Gastro-esophageal reflux and laryngopharyngeal reflux disease are commonly seen in patients with obstructive sleep apnea. Many of you will have the typical throat clearing, post-nasal drip, chronic cough or hoarseness that's seen with laryngopharyngeal reflux disease. Sleep apnea causes your normal stomach juices to leak up into the throat, which not only causes you to wake up, but also causes swelling and inflammation in the throat.

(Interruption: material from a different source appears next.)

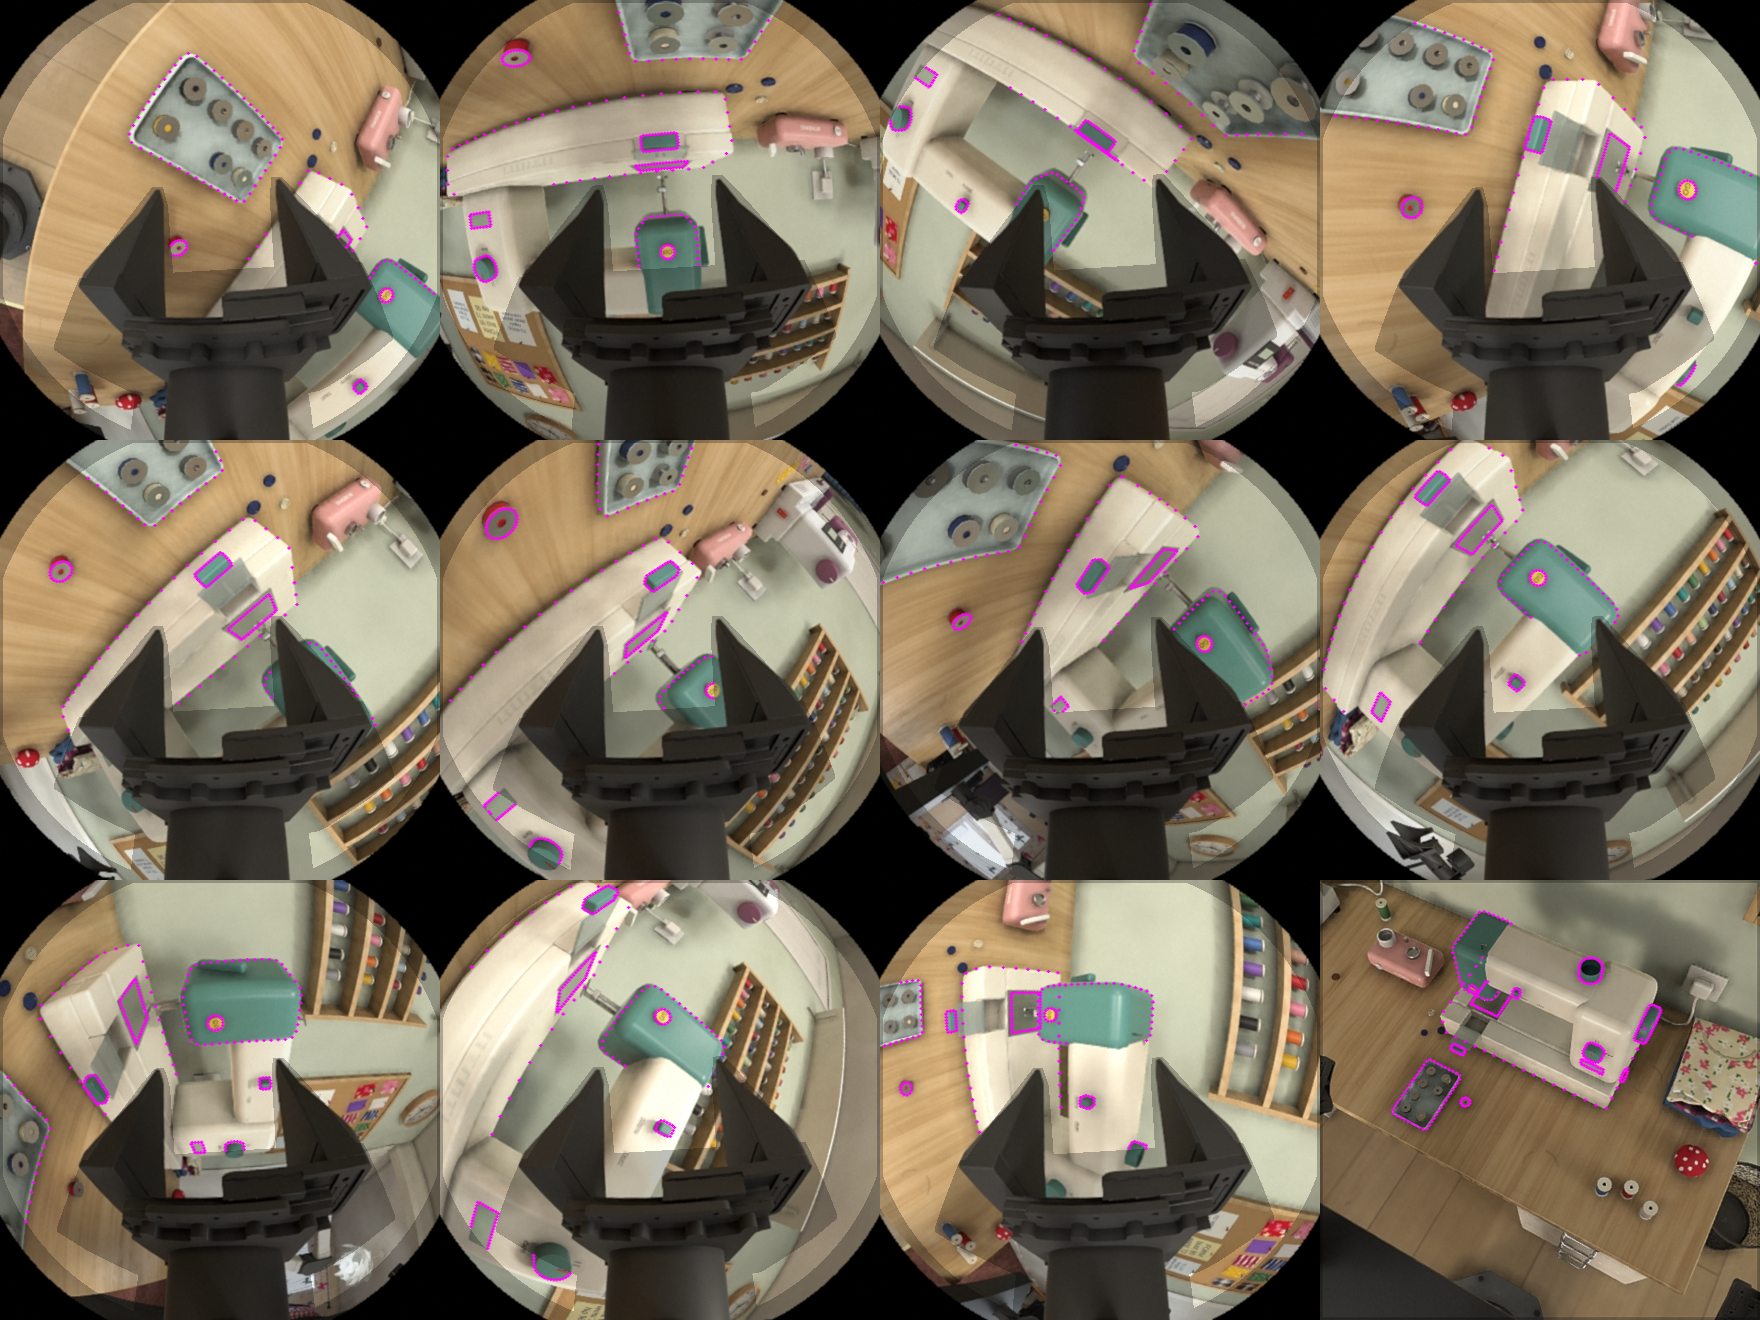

We know that any form of breathing obstruction (apnea, hypopnea, RERA) can cause you to wake up. But what's not too commonly known is the fact that any degree of acid in the throat can stimulate certain chemical receptors, which causes you to wake up so you can swallow. It's thought that this is needed to prevent aspiration of stomach juices into your lungs.
A recent Japanese study not only confirmed these concepts, but found an interesting additional observation: While people with severe obstructive sleep apnea have mostly arousals due to breathing pauses, those with mild to moderate sleep apnea have a higher number of spontaneous arousals. Spontaneous arousals are noted on a sleep study when your brain waves go from deep sleep to light sleep or temporary awakening, without any objective evidence of breathing pauses.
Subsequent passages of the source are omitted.